Gaston Essengué

Personal information
- Born: October 10, 1983 (age 42) Yaoundé, Cameroon
- Listed height: 6 ft 8 in (2.03 m)
- Listed weight: 240 lb (109 kg)

Career information
- College: Compton College (2003–2004); Weatherford College (2004–2005); UNLV (2005–2007);
- NBA draft: 2007: undrafted
- Position: Head coach
- Coaching career: 2025–present

Career history

Playing
- 2007–2008: Selçuk Üniversitesi BK
- 2008–2009: West-Brabant Giants
- 2009–2010: Étendard de Brest
- 2010: Sigal Prishtina
- 2010: Étendard de Brest
- 2010: Cosehisa Monzón
- 2010: Ciclista Juninense
- 2010–2011: Club San Martín de Corrientes
- 2011: Perak Farmcochen
- 2011–2012: Asociación Italiana
- 2012–2013: Quilmes de Mar del Plata
- 2013–2014: San Isidro San Francisco
- 2014: Libertad de Sunchales
- 2014–2015: Club Alianza Viedma
- 2015–2016: San Isidro San Francisco
- 2016–2017: Comunicaciones Mercedes
- 2018: Estudiantes de Olavarría
- 2018: Municipal Puente Alto
- 2018: Quilmes de Mar del Plata
- 2019: Platense
- 2019: Sol de América
- 2019–2020: Oberá
- 2021: Ameghino
- 2022: Faraones de NCG
- 2022: Venados de Mazatlán
- 2022: Buras de Hermosillo

Coaching
- 2025: Venados de Mazatlán

= Gaston Essengué =

Cameroonian basketball player

Gaston Essengué (born October 10, 1983) is a Cameroonian basketball power forward with Club Atletico Quilmes in the Argentina National League. He is also a member of the Cameroon national team. Essengué first attended Compton College and Weatherford College in Texas, where he graduated from in 2005. He then transferred to UNLV, from where he graduated in 2007.
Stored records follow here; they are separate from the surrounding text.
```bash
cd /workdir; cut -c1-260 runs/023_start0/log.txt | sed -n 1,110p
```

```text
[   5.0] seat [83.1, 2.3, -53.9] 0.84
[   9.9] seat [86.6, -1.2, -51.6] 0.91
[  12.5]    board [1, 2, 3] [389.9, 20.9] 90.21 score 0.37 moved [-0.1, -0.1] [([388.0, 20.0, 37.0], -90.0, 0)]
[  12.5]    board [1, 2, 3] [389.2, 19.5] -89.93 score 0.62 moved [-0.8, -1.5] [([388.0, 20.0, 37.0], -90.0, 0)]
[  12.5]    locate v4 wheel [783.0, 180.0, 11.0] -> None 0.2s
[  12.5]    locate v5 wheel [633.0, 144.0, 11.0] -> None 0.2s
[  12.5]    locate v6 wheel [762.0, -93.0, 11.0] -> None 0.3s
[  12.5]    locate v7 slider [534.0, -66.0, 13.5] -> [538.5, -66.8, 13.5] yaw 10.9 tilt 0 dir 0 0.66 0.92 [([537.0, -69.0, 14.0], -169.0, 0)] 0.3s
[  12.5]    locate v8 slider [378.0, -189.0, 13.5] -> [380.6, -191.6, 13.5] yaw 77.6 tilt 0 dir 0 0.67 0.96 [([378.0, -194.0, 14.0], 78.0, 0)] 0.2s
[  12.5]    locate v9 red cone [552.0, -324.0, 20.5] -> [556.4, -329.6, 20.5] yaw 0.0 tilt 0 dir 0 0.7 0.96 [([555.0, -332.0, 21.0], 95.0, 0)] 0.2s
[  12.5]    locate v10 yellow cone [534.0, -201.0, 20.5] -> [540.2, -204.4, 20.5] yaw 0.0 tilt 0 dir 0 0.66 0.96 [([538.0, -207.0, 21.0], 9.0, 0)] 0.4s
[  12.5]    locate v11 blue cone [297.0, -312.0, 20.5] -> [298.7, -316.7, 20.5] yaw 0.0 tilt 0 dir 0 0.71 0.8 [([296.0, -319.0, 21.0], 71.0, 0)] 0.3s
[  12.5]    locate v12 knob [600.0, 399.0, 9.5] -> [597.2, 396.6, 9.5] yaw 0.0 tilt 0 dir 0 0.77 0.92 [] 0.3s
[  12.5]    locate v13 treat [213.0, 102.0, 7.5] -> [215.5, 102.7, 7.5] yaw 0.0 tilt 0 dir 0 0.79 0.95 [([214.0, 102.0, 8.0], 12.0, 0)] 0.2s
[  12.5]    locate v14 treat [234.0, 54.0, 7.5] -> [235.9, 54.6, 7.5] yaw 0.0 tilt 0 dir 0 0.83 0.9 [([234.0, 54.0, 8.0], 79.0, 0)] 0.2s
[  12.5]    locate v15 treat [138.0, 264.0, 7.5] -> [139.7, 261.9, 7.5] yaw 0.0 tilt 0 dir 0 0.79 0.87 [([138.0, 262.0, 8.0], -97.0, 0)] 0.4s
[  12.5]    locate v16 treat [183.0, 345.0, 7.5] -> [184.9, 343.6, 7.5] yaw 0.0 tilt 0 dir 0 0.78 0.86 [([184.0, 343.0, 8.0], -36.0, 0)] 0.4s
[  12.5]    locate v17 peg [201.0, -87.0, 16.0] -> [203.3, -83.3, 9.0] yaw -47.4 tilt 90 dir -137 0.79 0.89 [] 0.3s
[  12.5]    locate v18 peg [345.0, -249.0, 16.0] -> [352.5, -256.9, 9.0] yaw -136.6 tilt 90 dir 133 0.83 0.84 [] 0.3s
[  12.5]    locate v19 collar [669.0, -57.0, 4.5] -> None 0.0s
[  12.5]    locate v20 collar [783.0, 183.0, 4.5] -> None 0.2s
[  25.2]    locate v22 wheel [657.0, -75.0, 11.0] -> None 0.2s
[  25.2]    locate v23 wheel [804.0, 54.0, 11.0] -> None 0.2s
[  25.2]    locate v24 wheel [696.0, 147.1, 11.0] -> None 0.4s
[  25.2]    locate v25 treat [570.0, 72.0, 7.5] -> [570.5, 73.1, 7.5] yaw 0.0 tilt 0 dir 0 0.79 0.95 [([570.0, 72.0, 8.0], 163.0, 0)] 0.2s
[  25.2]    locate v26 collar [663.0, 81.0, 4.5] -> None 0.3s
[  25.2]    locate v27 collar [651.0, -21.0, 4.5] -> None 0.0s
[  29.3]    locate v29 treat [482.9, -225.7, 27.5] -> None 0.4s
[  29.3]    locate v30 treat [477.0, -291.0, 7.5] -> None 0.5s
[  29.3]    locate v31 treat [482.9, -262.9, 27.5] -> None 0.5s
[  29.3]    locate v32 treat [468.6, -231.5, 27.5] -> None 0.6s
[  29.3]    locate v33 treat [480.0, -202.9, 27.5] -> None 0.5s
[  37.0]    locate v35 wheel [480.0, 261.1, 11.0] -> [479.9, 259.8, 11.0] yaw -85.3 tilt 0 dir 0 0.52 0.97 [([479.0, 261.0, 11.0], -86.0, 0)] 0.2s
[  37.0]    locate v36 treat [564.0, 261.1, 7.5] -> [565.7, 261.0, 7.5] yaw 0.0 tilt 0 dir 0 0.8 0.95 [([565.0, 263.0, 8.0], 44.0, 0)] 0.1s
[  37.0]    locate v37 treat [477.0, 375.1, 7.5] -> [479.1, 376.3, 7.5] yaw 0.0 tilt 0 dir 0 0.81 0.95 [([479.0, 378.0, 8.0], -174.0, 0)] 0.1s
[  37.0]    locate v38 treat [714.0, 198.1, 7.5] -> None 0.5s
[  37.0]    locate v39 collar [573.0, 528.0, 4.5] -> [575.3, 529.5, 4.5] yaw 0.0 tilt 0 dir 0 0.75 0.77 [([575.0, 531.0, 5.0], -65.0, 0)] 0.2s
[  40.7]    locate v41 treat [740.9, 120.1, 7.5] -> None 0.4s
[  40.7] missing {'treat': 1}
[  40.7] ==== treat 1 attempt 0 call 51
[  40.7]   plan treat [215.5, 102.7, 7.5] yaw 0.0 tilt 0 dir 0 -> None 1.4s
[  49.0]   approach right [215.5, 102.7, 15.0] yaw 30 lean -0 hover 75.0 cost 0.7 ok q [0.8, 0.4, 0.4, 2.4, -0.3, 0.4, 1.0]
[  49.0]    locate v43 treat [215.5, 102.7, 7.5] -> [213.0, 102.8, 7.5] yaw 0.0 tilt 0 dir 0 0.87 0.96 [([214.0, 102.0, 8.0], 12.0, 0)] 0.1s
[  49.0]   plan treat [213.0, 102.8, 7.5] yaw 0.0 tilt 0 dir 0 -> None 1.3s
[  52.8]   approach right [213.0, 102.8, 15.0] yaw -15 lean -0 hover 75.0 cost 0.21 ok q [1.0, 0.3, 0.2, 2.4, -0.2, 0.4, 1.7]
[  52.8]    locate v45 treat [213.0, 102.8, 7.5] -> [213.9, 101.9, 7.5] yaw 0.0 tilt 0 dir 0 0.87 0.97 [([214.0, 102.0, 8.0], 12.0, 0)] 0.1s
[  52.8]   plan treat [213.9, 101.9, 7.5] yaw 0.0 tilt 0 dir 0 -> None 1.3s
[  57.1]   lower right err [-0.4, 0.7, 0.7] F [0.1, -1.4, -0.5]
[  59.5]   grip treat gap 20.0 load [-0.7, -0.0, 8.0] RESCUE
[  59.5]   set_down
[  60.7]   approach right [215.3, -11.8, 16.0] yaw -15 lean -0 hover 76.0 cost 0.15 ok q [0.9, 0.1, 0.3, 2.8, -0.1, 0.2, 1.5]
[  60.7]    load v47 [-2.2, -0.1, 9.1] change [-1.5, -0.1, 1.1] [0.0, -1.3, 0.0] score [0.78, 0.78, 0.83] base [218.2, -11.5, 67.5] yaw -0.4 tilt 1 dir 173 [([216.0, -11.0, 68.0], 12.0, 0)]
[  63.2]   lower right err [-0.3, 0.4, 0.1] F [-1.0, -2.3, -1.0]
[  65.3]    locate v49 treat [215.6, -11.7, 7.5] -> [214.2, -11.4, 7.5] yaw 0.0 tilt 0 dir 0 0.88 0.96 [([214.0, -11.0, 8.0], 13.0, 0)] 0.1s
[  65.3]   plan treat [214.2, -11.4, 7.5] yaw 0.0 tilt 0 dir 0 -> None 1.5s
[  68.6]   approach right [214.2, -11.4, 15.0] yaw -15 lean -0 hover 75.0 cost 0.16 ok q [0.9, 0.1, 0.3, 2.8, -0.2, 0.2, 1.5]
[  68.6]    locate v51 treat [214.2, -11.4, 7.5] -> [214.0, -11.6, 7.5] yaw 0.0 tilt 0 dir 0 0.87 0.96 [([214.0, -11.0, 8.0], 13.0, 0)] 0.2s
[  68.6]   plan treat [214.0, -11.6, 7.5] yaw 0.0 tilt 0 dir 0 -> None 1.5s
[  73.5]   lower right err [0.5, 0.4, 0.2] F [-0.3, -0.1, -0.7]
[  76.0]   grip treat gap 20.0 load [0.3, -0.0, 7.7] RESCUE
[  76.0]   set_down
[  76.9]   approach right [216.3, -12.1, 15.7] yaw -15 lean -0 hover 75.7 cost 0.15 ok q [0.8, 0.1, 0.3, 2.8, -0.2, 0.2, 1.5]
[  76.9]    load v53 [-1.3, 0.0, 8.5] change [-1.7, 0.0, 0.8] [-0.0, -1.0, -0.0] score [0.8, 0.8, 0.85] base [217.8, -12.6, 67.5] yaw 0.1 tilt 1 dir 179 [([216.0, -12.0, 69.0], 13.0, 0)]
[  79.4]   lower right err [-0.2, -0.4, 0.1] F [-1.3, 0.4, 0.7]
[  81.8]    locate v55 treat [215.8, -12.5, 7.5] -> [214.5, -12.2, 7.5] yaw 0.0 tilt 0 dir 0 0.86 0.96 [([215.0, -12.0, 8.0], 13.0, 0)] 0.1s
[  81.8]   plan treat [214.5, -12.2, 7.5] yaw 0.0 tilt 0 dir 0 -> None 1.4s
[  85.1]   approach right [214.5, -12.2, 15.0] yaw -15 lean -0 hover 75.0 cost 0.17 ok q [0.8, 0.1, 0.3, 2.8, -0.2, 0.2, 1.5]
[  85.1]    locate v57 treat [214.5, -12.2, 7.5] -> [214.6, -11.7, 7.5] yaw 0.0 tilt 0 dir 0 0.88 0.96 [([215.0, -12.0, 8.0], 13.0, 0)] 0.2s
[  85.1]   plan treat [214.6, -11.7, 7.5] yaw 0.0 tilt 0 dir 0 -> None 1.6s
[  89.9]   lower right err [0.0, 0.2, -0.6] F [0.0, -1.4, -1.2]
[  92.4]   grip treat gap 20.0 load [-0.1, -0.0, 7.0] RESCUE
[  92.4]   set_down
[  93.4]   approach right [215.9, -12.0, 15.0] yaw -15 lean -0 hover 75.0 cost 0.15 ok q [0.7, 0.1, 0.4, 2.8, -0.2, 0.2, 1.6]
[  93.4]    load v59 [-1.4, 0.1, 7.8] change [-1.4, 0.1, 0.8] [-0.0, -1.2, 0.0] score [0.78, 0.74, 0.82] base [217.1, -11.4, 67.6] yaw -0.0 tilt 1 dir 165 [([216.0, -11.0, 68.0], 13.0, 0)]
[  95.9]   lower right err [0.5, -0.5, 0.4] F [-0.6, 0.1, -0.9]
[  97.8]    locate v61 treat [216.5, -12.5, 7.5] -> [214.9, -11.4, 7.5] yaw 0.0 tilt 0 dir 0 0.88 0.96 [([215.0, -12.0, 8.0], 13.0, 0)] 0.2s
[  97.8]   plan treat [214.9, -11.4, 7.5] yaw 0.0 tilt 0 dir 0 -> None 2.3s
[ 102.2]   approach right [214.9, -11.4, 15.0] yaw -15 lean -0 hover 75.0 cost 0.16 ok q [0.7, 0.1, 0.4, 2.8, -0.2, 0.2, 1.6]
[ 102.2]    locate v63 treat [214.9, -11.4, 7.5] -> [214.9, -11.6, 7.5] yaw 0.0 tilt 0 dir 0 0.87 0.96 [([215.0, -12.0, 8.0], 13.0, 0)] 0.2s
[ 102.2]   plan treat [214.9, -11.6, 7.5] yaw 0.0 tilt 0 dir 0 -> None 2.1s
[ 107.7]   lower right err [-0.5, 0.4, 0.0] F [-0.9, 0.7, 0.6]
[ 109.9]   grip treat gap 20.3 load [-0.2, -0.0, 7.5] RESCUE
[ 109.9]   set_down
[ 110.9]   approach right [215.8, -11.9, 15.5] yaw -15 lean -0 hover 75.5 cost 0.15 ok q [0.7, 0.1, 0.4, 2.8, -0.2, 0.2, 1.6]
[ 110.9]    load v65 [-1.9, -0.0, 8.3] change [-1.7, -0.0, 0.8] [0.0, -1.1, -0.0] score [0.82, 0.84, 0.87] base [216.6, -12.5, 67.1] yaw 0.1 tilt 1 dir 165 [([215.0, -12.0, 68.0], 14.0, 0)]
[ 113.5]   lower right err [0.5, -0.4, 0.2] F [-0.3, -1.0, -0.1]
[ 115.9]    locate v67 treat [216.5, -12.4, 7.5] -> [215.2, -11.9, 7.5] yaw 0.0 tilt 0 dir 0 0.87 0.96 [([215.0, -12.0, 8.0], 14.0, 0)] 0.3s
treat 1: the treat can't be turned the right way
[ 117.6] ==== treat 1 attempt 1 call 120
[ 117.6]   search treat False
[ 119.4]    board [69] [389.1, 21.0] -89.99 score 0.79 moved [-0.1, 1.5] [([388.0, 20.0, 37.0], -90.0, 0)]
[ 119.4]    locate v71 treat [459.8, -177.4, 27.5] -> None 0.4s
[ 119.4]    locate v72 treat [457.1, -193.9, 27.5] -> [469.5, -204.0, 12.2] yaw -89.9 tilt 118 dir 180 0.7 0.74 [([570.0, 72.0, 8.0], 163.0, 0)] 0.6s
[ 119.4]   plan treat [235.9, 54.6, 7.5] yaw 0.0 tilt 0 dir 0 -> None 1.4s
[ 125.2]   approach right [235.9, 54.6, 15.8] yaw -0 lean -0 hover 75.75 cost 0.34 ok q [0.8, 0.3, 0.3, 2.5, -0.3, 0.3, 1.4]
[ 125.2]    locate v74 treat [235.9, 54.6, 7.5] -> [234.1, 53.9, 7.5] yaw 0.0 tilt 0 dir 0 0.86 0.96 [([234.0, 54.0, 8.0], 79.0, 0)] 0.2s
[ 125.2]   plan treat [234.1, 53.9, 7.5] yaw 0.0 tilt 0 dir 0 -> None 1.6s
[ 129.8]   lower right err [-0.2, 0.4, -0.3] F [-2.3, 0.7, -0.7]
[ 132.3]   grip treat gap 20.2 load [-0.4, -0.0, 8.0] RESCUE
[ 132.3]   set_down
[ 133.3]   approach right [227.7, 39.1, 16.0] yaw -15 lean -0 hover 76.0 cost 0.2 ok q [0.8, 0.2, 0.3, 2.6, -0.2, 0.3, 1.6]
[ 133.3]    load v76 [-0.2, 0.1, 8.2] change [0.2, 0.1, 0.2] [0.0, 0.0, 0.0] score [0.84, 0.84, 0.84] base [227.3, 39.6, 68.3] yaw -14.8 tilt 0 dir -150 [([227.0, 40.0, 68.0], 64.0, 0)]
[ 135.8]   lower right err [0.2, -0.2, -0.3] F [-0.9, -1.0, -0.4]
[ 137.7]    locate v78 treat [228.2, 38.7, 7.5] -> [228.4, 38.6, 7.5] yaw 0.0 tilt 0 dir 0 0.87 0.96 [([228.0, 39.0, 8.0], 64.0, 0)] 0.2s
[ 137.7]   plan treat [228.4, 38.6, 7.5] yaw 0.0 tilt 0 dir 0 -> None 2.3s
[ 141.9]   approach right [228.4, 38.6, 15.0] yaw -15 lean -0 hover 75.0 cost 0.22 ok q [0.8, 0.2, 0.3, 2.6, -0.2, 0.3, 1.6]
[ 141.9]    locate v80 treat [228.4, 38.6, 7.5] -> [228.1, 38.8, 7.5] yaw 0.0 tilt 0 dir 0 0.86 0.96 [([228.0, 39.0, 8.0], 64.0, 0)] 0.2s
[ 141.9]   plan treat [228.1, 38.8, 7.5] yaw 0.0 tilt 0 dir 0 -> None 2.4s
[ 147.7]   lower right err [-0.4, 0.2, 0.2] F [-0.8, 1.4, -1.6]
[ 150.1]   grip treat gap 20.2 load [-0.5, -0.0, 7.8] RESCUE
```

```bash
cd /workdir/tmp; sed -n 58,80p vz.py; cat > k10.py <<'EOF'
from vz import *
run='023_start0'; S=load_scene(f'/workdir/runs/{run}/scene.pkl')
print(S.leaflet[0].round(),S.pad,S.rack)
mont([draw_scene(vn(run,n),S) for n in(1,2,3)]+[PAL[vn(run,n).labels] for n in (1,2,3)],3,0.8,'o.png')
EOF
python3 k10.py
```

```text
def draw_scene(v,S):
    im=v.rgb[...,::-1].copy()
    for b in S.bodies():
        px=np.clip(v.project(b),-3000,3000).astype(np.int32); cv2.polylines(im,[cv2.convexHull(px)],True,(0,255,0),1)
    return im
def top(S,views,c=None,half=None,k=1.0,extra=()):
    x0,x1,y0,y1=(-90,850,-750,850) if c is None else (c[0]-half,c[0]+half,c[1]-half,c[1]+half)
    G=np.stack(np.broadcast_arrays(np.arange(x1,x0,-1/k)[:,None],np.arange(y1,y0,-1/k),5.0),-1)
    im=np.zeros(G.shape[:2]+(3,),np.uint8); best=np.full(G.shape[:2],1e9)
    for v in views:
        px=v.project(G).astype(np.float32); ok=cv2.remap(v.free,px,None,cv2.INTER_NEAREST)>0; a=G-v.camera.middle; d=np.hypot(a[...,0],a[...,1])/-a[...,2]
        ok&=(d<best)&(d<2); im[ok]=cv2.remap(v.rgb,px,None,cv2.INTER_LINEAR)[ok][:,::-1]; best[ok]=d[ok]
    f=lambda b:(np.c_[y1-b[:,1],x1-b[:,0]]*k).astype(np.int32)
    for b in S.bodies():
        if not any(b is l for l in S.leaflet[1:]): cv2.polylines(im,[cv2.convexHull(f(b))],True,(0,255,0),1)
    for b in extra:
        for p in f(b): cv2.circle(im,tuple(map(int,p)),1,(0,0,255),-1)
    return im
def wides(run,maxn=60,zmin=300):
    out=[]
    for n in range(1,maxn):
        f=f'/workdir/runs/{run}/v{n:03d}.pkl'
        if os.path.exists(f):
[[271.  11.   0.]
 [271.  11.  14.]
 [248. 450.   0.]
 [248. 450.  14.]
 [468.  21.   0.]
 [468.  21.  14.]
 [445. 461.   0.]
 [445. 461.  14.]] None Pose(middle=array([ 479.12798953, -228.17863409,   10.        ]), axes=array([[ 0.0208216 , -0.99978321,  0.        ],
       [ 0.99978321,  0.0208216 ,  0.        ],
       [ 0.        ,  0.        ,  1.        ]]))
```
Essengué joined Venados de Mazatlán of the CIBACOPA in mid-2022. He signed with the Buras de Hermosillo of the Circuito de Baloncesto del Pacífico (CIBAPAC) later that year.

==National team career==
Essengué won a silver medal with the Cameroon national team at AfroBasket 2007. Following AfroBasket 2015, where Cameroon finished in ninth place, he retired from the national team.